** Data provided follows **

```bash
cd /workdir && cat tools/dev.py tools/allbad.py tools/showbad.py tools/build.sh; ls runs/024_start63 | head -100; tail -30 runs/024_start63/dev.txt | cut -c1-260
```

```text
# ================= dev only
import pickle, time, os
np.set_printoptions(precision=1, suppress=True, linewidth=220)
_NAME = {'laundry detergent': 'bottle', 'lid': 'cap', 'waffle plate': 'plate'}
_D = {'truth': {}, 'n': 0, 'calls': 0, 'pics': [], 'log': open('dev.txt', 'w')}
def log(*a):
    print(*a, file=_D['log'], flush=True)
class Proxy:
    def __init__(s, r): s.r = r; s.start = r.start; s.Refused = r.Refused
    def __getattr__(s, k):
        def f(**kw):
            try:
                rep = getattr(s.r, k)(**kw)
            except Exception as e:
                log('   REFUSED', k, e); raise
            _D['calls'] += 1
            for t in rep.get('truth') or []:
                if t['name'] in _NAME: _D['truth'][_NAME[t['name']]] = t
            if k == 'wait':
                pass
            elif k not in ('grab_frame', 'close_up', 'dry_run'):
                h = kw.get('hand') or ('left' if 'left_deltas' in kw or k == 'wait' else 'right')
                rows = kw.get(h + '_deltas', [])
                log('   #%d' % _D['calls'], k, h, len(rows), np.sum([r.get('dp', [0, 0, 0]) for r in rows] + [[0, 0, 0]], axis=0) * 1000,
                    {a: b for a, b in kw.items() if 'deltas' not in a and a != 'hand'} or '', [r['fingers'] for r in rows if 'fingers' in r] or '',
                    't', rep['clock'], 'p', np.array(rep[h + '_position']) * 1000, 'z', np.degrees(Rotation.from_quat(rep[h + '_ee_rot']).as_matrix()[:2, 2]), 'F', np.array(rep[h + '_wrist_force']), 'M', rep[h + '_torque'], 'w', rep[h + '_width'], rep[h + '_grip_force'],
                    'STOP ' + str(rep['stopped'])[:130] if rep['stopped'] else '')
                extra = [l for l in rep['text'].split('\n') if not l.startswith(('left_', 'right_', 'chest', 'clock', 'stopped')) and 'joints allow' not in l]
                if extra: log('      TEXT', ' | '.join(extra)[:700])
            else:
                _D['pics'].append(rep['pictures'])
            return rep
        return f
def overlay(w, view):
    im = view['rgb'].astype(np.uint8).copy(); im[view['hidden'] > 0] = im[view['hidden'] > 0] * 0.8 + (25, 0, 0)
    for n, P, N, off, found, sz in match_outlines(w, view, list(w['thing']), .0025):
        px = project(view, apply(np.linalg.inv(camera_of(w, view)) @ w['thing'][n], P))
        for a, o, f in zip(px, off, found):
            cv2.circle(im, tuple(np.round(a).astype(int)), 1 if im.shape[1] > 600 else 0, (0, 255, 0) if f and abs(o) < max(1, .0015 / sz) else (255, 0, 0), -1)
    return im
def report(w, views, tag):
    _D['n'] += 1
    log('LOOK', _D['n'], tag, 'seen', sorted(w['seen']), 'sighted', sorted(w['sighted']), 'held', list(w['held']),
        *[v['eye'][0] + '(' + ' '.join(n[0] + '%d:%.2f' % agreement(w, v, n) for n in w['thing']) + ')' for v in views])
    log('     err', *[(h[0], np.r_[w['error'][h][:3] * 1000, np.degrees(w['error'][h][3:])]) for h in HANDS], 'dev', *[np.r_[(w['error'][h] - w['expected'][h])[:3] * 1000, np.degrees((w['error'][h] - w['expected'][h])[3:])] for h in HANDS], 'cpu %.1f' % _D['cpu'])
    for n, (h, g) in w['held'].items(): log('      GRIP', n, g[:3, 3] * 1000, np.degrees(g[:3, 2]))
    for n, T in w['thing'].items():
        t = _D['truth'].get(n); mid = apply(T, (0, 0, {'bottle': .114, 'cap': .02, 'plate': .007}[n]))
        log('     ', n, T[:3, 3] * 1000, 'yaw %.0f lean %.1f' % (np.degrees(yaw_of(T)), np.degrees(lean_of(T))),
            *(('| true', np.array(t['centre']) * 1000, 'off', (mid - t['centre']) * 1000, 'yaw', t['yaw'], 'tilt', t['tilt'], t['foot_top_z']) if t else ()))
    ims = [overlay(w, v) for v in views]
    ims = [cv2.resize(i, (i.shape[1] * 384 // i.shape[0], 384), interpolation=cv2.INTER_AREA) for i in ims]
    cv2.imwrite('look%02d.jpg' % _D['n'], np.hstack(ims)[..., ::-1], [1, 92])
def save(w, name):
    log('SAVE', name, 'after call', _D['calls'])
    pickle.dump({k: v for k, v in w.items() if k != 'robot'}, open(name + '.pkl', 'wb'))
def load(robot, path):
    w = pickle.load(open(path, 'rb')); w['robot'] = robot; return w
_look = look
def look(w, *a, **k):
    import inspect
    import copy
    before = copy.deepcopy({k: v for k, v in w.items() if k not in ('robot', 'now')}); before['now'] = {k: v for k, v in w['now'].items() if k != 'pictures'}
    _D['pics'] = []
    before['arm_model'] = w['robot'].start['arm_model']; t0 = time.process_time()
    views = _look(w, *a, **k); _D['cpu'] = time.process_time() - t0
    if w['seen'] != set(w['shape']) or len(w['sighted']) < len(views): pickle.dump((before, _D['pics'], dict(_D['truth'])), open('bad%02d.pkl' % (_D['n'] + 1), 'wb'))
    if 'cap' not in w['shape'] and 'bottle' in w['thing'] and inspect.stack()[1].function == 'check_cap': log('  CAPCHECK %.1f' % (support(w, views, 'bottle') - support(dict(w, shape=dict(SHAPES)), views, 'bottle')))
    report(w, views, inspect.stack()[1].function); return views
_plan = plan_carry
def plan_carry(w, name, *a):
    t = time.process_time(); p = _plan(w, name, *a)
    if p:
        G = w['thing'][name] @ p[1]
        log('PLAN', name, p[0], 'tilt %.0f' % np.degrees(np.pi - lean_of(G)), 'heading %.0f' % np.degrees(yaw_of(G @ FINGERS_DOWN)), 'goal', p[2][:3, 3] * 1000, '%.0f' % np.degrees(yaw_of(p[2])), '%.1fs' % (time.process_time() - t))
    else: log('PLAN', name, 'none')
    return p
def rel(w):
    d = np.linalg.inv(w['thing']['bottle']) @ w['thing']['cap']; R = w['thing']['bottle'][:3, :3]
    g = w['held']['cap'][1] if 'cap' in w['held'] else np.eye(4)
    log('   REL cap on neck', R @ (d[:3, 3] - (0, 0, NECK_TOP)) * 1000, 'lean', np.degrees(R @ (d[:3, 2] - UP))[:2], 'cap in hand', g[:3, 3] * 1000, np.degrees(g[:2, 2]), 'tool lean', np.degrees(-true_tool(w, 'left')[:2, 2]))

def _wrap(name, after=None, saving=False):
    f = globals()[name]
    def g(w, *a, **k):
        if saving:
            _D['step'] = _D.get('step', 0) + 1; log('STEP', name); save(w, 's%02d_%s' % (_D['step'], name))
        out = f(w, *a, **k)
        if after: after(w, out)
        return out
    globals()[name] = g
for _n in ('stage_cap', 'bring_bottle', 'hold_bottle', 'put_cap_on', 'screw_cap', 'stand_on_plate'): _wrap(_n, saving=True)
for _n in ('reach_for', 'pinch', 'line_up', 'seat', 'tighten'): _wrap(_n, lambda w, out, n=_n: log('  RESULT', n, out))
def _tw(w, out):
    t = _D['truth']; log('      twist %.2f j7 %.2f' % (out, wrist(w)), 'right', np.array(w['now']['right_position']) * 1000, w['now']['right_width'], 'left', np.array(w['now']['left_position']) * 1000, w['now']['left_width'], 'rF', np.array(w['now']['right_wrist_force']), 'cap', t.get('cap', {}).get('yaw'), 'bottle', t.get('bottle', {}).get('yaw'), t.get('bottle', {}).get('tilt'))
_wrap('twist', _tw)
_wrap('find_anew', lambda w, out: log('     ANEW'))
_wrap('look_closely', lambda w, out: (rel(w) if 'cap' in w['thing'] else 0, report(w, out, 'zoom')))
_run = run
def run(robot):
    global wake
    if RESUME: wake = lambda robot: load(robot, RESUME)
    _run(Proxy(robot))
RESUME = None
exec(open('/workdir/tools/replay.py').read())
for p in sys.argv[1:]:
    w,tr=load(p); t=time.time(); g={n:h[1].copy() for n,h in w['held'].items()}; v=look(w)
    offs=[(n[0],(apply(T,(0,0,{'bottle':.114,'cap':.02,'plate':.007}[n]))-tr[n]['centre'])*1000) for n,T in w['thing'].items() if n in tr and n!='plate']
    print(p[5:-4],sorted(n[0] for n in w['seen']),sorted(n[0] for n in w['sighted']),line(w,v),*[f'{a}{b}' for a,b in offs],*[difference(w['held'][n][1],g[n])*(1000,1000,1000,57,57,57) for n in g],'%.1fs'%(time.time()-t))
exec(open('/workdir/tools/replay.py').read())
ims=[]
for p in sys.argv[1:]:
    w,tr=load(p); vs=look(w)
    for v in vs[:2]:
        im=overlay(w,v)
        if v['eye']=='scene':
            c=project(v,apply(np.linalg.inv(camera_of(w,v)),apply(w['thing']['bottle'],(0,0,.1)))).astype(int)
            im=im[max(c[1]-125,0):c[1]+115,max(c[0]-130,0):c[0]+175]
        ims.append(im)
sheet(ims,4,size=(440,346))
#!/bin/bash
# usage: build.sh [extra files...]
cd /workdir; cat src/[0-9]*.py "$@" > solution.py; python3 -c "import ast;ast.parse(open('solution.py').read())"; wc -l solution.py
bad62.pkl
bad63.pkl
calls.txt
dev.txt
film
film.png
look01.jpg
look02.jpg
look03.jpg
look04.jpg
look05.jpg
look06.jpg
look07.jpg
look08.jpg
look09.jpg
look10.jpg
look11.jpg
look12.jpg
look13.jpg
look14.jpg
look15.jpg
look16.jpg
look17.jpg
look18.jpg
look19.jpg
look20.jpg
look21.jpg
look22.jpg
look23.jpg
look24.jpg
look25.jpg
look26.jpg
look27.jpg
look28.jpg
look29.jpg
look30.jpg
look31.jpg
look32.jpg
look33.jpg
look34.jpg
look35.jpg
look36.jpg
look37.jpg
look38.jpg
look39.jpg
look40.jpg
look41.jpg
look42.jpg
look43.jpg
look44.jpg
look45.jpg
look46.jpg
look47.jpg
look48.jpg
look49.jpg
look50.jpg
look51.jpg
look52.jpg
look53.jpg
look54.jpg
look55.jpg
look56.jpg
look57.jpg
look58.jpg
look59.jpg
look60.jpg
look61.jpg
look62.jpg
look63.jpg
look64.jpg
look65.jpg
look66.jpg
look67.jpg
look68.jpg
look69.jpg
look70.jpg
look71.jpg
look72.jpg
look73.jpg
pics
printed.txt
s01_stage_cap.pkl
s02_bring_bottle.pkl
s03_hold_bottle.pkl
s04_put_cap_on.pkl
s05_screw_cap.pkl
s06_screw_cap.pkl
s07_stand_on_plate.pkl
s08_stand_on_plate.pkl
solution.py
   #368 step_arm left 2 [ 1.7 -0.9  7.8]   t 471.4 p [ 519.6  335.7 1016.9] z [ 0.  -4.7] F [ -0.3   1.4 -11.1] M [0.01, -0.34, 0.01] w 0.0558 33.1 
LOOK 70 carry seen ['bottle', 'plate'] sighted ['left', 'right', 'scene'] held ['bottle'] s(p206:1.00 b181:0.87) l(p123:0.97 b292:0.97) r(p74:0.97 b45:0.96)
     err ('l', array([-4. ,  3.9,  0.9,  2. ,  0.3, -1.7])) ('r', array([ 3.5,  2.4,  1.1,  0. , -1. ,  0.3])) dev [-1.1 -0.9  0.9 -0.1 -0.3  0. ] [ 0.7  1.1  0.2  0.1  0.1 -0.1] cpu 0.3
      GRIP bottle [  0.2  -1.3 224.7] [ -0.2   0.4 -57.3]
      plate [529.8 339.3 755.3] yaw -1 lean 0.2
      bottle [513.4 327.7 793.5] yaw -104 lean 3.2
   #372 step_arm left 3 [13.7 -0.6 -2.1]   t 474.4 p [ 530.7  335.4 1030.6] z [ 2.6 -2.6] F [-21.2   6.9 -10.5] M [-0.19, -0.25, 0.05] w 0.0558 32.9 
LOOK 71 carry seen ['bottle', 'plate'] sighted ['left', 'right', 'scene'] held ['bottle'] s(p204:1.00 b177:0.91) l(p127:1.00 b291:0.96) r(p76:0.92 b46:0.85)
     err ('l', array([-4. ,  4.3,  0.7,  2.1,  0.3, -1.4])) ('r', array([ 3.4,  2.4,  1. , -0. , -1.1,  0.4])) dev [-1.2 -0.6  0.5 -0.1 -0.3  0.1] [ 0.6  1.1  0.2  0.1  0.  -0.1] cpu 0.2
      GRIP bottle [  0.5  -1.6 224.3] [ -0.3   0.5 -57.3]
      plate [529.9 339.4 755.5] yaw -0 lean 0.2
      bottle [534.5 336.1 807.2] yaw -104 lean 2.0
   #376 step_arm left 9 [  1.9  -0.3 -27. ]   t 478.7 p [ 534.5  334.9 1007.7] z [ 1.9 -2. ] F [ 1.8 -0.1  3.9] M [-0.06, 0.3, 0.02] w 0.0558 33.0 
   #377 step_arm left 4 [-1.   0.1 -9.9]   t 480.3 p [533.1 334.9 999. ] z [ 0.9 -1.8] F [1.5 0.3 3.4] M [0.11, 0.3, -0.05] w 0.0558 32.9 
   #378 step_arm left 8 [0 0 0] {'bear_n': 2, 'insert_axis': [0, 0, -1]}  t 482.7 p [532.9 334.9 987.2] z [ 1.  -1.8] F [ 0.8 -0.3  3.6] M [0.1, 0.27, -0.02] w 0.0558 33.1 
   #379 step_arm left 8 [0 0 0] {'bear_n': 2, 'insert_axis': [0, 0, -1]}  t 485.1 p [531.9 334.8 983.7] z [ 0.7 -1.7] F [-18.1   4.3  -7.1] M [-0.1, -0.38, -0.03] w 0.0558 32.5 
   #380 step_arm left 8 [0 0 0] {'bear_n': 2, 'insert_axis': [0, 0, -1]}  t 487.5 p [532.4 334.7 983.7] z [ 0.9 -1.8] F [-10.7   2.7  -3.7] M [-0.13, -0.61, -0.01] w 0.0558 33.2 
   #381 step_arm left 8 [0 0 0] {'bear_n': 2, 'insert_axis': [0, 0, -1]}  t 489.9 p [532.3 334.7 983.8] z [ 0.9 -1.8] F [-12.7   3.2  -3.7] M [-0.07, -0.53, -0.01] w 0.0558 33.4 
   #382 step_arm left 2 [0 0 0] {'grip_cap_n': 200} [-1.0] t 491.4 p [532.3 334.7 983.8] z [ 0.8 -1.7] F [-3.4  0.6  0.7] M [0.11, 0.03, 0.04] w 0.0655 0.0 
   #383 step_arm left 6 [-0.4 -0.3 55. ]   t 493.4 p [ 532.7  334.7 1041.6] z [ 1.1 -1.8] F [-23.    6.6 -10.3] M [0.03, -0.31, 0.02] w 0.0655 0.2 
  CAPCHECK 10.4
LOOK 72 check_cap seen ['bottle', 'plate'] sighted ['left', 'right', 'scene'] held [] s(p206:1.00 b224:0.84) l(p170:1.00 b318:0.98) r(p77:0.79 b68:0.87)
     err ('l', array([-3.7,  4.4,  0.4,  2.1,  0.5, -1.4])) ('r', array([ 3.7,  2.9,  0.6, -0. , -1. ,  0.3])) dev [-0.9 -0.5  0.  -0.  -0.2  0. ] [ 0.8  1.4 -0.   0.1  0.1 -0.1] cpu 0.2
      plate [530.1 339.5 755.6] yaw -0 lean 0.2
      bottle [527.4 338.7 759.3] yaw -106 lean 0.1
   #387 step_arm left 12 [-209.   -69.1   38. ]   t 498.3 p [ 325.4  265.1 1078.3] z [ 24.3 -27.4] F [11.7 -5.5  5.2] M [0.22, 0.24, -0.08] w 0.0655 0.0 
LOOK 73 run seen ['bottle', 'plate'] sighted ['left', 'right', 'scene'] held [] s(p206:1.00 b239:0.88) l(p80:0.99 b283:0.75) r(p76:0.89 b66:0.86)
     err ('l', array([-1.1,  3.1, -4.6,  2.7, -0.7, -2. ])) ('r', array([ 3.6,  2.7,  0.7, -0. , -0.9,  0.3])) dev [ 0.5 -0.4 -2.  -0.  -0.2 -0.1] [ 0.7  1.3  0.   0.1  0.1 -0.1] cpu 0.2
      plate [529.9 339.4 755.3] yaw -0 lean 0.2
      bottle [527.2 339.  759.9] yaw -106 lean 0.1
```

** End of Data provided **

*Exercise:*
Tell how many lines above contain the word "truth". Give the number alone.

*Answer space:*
6